Below is what Toffeemen have been saying this week about the game.

David Moyes said: "Yes, it could be the biggest game I have been involved in as a manager, but I also think there could be bigger games around the corner.We are in good shape. The players are right mentally. It's our home game and I know that our supporters will play a big part at Goodison Park.The supporters have made a massive difference to our home form this season. At the start there were only a few who believed what might happen, but now they are right behind every player. If they do that again on Saturday and contest every decision - which they have done all season - they will continue to play a big part in the three home games we have left."

Alan Stubbs said:“You can sense Liverpool fans are not looking forward to the game because we are playing well. They haven’t had a great season by their standards and they would probably admit that.The boys are really looking forward to the game and we want to win it.”

Kevin Campbell said:“The derby game is always massive and we can look forward to it without any fear because we’re not in a relegation battle, we’re looking to stay above Liverpool. Although we’re above them at the moment, we desperately want to be above them at 5 o’clock on Saturday evening. We want to win it."

John Bailey said:““Derby matches are all about getting three points and putting one over on the enemy and we need no extra incentive to win the game."

Colin Harvey said:"Anything can happen in a derby. The first time I played at Anfield, we rolled them over 4-0."

Kevin Ratcliffe said:"Everton go into the game in the driving seat and there is much more to lose for Liverpool"

Li Tie said:"I know that the derby is a big game.
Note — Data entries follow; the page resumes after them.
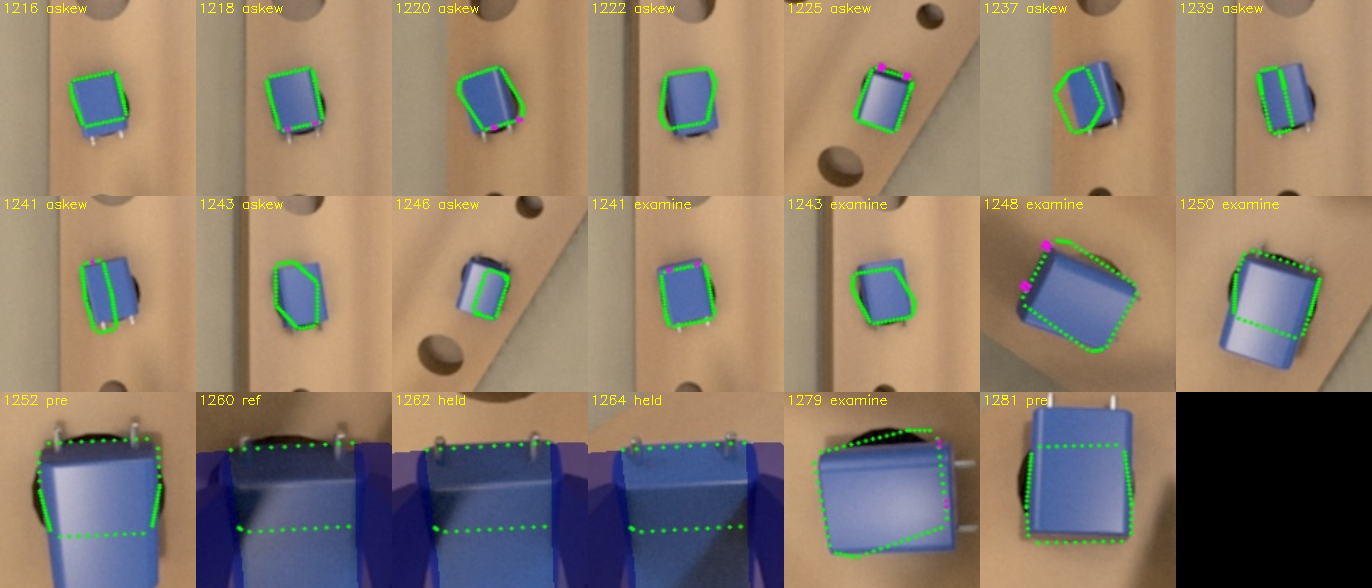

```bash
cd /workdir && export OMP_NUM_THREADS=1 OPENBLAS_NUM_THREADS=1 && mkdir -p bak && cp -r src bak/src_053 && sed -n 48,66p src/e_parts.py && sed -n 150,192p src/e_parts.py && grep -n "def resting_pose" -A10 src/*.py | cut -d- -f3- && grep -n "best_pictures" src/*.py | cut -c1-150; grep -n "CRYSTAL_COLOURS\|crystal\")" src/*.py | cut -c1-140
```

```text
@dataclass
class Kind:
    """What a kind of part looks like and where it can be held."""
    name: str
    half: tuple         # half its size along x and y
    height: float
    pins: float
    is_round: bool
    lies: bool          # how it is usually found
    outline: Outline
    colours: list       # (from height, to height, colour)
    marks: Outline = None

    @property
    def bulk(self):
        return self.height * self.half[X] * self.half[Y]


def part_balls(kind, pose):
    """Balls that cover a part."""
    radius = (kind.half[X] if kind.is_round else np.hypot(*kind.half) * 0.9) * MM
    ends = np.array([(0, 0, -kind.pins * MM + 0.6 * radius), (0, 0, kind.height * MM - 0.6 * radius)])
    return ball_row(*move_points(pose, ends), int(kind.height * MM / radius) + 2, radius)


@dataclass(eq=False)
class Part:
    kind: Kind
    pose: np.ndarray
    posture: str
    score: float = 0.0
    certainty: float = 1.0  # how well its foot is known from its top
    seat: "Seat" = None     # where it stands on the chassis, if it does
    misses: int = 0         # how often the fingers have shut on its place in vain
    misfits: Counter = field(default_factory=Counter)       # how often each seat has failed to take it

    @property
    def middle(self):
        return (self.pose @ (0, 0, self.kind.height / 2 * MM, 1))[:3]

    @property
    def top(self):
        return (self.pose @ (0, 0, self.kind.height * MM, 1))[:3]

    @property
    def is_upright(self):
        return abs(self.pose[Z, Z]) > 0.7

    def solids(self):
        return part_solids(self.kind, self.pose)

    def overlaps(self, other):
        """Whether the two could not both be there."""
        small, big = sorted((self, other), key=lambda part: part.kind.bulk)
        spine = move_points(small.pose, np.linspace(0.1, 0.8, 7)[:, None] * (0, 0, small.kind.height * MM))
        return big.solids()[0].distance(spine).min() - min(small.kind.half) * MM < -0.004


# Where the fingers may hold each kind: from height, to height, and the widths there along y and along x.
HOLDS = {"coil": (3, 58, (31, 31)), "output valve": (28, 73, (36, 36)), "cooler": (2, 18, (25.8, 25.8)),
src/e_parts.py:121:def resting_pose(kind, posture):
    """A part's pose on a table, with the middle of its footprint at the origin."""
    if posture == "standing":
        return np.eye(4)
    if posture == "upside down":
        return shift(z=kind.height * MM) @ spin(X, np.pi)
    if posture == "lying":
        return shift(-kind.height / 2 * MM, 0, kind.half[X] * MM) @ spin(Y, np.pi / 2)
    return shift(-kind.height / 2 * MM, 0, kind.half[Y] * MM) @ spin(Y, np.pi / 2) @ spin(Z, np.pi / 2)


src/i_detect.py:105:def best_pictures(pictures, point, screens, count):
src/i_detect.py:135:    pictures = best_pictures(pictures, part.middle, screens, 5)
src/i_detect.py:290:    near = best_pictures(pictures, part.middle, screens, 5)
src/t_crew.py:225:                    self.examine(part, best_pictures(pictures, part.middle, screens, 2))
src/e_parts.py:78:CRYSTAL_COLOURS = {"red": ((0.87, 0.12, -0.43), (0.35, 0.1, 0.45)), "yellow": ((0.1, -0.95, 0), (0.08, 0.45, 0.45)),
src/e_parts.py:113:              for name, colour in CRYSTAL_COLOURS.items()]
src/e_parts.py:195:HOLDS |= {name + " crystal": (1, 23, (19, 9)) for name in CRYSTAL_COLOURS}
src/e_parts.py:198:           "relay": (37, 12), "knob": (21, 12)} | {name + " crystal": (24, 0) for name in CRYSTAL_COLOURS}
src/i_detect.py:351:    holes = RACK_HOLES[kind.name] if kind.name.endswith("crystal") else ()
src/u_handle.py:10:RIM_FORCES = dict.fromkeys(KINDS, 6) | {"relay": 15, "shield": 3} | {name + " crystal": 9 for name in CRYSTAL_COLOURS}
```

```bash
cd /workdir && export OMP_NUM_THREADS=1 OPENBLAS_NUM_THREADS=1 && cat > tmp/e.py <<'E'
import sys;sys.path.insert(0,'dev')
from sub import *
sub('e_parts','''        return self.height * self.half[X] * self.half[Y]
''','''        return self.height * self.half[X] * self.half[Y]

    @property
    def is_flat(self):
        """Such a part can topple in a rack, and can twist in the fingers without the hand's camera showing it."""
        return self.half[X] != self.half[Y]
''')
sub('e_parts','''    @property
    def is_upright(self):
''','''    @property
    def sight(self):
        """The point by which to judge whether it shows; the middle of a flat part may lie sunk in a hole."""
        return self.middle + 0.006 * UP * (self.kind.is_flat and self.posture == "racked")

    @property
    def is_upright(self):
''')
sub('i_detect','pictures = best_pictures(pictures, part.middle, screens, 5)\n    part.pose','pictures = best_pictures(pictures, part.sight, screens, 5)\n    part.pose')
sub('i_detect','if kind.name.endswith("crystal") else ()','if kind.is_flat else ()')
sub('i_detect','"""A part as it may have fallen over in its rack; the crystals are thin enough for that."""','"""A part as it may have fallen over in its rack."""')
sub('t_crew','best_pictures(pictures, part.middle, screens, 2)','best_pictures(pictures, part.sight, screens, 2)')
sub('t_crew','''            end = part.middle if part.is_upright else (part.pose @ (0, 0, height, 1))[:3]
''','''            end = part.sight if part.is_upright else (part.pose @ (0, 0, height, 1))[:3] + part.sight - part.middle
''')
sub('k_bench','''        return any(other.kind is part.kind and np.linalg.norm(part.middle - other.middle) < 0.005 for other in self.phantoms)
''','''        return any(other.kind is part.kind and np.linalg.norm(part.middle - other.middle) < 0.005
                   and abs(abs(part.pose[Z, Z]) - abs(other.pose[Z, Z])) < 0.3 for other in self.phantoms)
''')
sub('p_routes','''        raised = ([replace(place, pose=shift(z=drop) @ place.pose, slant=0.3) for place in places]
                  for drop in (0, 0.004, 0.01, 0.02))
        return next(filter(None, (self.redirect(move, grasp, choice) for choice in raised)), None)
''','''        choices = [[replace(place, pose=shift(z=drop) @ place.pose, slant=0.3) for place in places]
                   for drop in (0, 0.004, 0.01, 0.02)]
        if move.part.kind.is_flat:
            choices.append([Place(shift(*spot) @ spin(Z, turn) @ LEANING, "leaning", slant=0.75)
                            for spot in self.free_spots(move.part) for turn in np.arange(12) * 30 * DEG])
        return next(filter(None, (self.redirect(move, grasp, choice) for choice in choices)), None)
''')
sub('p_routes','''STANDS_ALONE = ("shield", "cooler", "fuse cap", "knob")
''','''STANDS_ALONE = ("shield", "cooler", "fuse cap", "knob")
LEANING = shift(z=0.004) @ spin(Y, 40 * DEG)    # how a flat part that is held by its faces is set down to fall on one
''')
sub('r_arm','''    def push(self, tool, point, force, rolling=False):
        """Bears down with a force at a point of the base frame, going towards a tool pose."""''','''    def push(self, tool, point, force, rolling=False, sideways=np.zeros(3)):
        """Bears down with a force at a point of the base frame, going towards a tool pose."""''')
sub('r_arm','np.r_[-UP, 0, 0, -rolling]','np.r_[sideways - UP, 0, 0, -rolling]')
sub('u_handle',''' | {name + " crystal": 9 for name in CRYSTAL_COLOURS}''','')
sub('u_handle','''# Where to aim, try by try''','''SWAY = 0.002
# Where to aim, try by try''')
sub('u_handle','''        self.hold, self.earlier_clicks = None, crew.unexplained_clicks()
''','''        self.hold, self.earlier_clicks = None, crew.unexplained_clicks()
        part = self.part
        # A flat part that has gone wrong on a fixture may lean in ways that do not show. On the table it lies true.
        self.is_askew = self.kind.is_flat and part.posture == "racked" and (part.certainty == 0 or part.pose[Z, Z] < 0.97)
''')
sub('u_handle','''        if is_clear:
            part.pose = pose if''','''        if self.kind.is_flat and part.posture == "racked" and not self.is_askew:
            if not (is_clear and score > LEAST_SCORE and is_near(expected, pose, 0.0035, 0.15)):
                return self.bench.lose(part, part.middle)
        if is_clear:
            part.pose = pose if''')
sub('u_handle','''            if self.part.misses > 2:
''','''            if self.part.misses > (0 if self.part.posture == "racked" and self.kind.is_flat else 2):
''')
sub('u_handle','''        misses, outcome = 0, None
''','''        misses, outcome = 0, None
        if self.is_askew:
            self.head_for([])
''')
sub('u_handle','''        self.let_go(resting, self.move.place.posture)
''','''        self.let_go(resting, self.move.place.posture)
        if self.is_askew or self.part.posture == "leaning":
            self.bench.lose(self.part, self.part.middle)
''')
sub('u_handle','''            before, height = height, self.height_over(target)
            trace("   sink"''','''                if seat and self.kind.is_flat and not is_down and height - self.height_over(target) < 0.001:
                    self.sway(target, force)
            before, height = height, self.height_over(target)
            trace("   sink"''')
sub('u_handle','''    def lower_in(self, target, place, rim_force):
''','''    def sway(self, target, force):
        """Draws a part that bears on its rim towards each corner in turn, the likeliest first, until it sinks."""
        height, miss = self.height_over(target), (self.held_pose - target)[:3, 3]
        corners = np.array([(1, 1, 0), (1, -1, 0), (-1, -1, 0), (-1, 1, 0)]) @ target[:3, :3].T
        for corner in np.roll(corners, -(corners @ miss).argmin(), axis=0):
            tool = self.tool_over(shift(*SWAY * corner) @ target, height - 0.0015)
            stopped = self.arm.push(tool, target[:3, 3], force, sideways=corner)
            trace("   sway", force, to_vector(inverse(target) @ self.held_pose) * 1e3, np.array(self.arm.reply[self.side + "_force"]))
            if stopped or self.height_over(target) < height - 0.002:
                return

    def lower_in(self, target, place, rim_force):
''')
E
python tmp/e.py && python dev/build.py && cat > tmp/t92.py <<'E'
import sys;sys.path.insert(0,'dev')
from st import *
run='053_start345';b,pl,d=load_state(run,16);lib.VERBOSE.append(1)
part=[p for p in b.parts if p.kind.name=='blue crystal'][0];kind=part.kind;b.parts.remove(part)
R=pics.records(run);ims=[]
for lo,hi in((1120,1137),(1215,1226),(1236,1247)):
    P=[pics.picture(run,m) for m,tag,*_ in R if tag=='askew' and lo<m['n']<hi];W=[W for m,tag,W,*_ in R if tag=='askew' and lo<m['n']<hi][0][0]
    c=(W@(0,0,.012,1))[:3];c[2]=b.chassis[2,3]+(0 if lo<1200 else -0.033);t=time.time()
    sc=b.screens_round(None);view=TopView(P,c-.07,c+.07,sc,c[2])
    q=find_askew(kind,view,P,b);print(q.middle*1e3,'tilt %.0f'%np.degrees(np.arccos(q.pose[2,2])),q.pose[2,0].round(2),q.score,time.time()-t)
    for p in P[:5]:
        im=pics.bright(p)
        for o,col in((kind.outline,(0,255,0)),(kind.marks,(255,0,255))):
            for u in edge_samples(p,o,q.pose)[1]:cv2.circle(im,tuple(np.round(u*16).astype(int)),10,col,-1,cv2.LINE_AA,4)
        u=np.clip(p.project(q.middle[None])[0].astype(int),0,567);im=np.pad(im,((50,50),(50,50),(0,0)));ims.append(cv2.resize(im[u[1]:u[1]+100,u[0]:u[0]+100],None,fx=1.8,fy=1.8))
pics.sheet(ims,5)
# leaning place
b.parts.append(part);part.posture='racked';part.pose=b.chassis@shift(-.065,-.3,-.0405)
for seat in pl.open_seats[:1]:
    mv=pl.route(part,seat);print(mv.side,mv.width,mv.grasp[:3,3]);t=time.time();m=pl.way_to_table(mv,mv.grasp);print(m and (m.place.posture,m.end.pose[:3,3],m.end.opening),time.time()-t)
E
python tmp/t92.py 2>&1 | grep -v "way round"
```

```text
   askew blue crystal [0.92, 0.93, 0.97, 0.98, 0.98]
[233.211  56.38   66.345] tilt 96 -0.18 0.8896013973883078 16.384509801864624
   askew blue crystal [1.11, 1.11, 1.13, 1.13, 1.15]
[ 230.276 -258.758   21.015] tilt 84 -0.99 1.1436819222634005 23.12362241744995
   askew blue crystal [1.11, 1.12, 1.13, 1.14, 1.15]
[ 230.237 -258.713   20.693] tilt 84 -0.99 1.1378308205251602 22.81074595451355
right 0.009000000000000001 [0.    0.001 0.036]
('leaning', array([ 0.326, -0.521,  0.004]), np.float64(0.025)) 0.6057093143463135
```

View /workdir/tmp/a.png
Unfortunately I didn't get the chance to play in the last one as I was on the substitutes' bench, but I could still feel a big difference from the other games. The atmosphere and the attitude of the play-ers is different and I can feel what it meant to the fans. I hope to play in this very special game. I know how important it is."

Davie Weir said: "Anytime you play against Liverpool, you're aware of how much it means to the fans. We'll be approaching it in the right way because we want to win it for ourselves and for them.”

David Unsworth said:"Beating Newcastle in the way we did, and then in a totally different performance against West Brom picking up maximum points again, has set us up to make it three on the run against Liverpool on Saturday.”